Ignacio Lores

Personal information
- Full name: Ignacio Lores Varela
- Date of birth: 26 April 1991 (age 34)
- Place of birth: Montevideo, Uruguay
- Height: 1.82 m (5 ft 11+1⁄2 in)
- Position: Winger

Team information
- Current team: Athletic Club Palermo

Youth career
- 2007–2009: Defensor Sporting

Senior career*
- Years: Team / Apps / (Gls)
- 2009–2011: Defensor Sporting / 10 / (0)
- 2011–2015: Palermo / 12 / (0)
- 2012: → Botev Vratsa (loan) / 8 / (0)
- 2013: → CSKA Sofia (loan) / 13 / (1)
- 2014: → Bari (loan) / 8 / (0)
- 2014–2015: → Vicenza (loan) / 15 / (1)
- 2015: → Varese (loan) / 5 / (0)
- 2015–2017: Pisa / 53 / (8)
- 2017–2018: Ascoli / 35 / (3)
- 2018–2019: Peñarol / 31 / (4)
- 2020: Wanderers / 10 / (1)
- 2020–2021: Nacional / 17 / (0)
- 2021–2022: Siena / 17 / (4)
- 2022–2023: Cittadella / 44 / (0)
- 2023–2024: Avellino / 18 / (0)
- 2024: Taranto / 8 / (0)
- 2025–: Athletic Club Palermo / 19 / (1)

International career
- 2011: Uruguay U20 / 6 / (1)

= Ignacio Lores =

Uruguayan footballer (born 1991)

Ignacio Lores Varela (born 26 April 1991) is a Uruguayan footballer, currently playing for Serie D club Athletic Club Palermo. He is a former Uruguay U20 international. Lores also holds Spanish passport.

==Career==
Lores started his football career with Defensor Sporting, making his debut in the Uruguayan Primera División during the 2009–10 season. He made a total of 10 league appearances with the Montevideo-based club.

===Palermo===
On 9 July 2011, Lores signed a five-year deal with Italian side Palermo for €2.8 million. He was given the number 26 jersey. Lores made his Serie A debut in a 3–1 home win against Bologna on 5 November, coming on as a first-half substitute, replacing the injured Abel Hernández early in the first half. Ignacio started his first Serie A match for Palermo in a 0–0 draw against Parma at the Stadio Ennio Tardini on 4 December.

====Loans to Botev Vratsa and CSKA Sofia====
On 29 August 2012, he moved on loan to Bulgarian A PFG team Botev Vratsa.
After eight appearances, on 1 February 2013, Lores was loaned out to another A PFG club CSKA Sofia for one and a half years. On 31 March, in a 3–0 home victory over Minyor Pernik, Lores assisted Martin Kamburov for the first goal in a game and later netted his first goal, scoring CSKA's second. He finished the season with 20 appearances and one goal in the league, scored in the 19th day, and two appearances in the domestic cup.

====Return to Palermo and Serie B loans====
He returned to Palermo for the 2013–14 season and played his first game on 11 August 2013, in the second round of the Italian Cup, which he won 2–1 against Cremonese.

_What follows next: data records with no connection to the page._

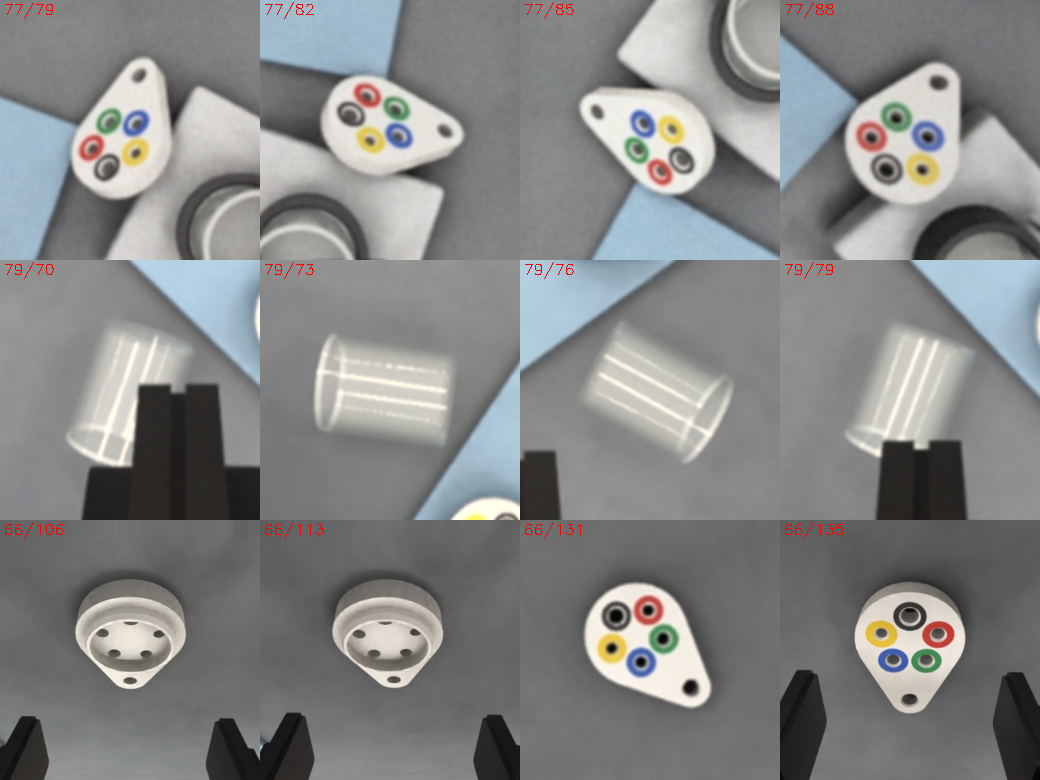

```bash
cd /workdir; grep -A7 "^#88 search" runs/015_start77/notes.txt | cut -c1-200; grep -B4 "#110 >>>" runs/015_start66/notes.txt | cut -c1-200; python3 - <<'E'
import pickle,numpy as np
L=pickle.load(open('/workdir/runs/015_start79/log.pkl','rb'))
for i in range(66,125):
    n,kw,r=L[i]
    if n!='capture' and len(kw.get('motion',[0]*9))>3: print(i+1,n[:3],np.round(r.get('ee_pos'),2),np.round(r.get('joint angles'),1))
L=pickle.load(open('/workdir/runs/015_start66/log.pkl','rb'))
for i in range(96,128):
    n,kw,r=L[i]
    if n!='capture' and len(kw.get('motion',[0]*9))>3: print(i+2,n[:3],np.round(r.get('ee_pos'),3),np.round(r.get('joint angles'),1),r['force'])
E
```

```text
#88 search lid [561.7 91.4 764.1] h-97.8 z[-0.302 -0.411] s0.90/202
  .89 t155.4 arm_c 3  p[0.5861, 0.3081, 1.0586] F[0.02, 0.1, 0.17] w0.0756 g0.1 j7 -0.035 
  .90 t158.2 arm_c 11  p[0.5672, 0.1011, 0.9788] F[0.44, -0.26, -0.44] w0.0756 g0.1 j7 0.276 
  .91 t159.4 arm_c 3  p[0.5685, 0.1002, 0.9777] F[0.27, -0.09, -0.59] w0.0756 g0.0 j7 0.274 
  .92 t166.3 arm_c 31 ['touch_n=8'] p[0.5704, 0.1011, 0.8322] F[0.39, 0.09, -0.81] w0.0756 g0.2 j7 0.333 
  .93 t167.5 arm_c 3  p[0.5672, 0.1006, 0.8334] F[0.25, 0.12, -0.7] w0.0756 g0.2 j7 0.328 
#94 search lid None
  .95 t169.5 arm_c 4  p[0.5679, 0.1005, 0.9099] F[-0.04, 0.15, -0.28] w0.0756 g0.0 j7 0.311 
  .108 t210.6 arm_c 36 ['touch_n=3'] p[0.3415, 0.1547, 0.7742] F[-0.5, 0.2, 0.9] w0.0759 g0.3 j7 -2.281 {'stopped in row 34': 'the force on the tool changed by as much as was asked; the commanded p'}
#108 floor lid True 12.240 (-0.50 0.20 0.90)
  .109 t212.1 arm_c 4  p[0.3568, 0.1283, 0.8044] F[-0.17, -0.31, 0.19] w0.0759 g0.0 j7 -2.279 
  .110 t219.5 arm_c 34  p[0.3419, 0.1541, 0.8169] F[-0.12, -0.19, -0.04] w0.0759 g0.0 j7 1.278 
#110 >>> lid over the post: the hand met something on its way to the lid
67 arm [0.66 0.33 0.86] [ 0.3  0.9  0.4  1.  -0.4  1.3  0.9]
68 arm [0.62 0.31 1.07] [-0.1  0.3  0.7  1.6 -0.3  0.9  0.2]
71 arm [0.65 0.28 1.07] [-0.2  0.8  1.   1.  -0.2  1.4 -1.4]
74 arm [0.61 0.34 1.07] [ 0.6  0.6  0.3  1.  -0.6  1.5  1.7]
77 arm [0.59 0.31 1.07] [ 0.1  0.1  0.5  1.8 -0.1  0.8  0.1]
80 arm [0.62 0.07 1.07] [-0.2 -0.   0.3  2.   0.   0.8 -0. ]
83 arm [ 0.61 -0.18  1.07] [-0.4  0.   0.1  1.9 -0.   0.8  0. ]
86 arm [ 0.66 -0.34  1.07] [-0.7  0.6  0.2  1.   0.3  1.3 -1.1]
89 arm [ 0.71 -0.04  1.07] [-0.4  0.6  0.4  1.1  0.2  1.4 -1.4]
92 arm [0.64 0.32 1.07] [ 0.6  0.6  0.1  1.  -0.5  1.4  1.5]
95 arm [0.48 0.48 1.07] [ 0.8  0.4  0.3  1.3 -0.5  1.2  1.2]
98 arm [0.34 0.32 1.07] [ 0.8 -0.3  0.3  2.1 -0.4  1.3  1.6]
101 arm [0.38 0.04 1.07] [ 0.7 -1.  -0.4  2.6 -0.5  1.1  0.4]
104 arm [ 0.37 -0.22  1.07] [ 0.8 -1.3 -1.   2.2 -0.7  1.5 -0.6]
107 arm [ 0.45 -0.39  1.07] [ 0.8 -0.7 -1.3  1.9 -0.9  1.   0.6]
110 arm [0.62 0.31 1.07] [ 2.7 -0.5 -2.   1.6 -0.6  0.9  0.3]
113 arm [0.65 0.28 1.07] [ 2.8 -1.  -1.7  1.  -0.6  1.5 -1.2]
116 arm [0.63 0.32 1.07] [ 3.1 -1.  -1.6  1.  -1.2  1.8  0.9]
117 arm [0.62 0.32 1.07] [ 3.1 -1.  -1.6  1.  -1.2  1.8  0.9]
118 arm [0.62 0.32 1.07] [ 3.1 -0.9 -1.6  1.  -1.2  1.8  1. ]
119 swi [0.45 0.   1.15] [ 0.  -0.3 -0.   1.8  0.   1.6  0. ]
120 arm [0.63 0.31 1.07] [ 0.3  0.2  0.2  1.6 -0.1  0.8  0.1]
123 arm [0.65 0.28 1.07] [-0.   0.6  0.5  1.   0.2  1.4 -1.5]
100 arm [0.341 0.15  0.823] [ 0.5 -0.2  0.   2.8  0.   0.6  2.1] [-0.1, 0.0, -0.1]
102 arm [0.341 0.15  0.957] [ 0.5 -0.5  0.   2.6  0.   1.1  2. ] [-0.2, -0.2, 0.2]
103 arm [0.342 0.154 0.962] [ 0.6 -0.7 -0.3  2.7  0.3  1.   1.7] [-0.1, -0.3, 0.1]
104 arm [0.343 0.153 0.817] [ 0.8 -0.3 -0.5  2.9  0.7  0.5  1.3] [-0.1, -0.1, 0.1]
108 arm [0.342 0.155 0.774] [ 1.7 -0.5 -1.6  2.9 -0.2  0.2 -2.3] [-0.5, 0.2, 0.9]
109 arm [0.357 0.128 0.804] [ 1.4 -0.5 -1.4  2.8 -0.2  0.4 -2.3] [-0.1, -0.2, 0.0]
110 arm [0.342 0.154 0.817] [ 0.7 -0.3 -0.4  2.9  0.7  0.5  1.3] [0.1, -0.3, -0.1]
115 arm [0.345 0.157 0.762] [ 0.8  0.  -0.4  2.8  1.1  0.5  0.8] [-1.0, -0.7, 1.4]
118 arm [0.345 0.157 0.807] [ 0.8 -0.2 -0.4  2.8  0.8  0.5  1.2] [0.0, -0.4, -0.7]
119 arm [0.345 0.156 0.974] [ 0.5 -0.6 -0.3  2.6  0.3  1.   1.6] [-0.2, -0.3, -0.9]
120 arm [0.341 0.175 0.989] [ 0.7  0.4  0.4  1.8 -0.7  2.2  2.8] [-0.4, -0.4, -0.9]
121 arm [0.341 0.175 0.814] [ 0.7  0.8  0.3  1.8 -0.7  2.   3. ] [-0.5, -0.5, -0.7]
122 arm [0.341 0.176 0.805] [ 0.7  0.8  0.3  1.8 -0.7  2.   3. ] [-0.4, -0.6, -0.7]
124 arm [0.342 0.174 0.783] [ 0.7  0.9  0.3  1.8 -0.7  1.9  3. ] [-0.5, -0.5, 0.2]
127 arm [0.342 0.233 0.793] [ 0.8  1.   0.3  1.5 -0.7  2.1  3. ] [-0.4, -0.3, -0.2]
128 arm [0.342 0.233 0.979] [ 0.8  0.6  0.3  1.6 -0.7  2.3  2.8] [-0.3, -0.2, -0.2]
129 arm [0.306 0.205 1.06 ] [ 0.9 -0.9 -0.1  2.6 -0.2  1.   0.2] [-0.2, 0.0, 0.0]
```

However, in January 2014, he moved on loan to Serie B side Bari, making eight appearances in total. On 12 September 2014, he was loaned out to another Serie B club, Vicenza, for the full 2014–15 season.

He then signed for Pisa, winning a promotion to Serie B from Lega Pro under coach Gennaro Ivan Gattuso. In July 2017, he left Pisa after two seasons to join another Serie B club, Ascoli.

===Peñarol===
In July 2018, he returned to Uruguay, signing with Peñarol.

===Nacional===
After playing the Torneo Apertura with Montevideo Wanderers F.C., he signed with Club Nacional de Football until the end of the season 2020-2021.

===Siena===
His contract with Siena was terminated by mutual consent on 25 January 2022.

===Cittadella, Taranto and amateur football===
On 25 January 2022, he joined Serie B club Cittadella.

On 29 August 2024, Lores signed a two-season contract with Taranto. He, however, announced his retirement just two months after joining Taranto, on 28 October.

On 25 July 2025, Lores came out of retirement to join Serie D club Athletic Club Palermo.

==International career==
He has been capped by the Uruguay national under-20 football team at the 2011 FIFA U-20 World Cup.

In May 2011, he won the Suwon Cup with Uruguay's National Under-20 team, playing all three games and scoring one goal – the first in the National – in the second game against Nigeria, which ended 2–2.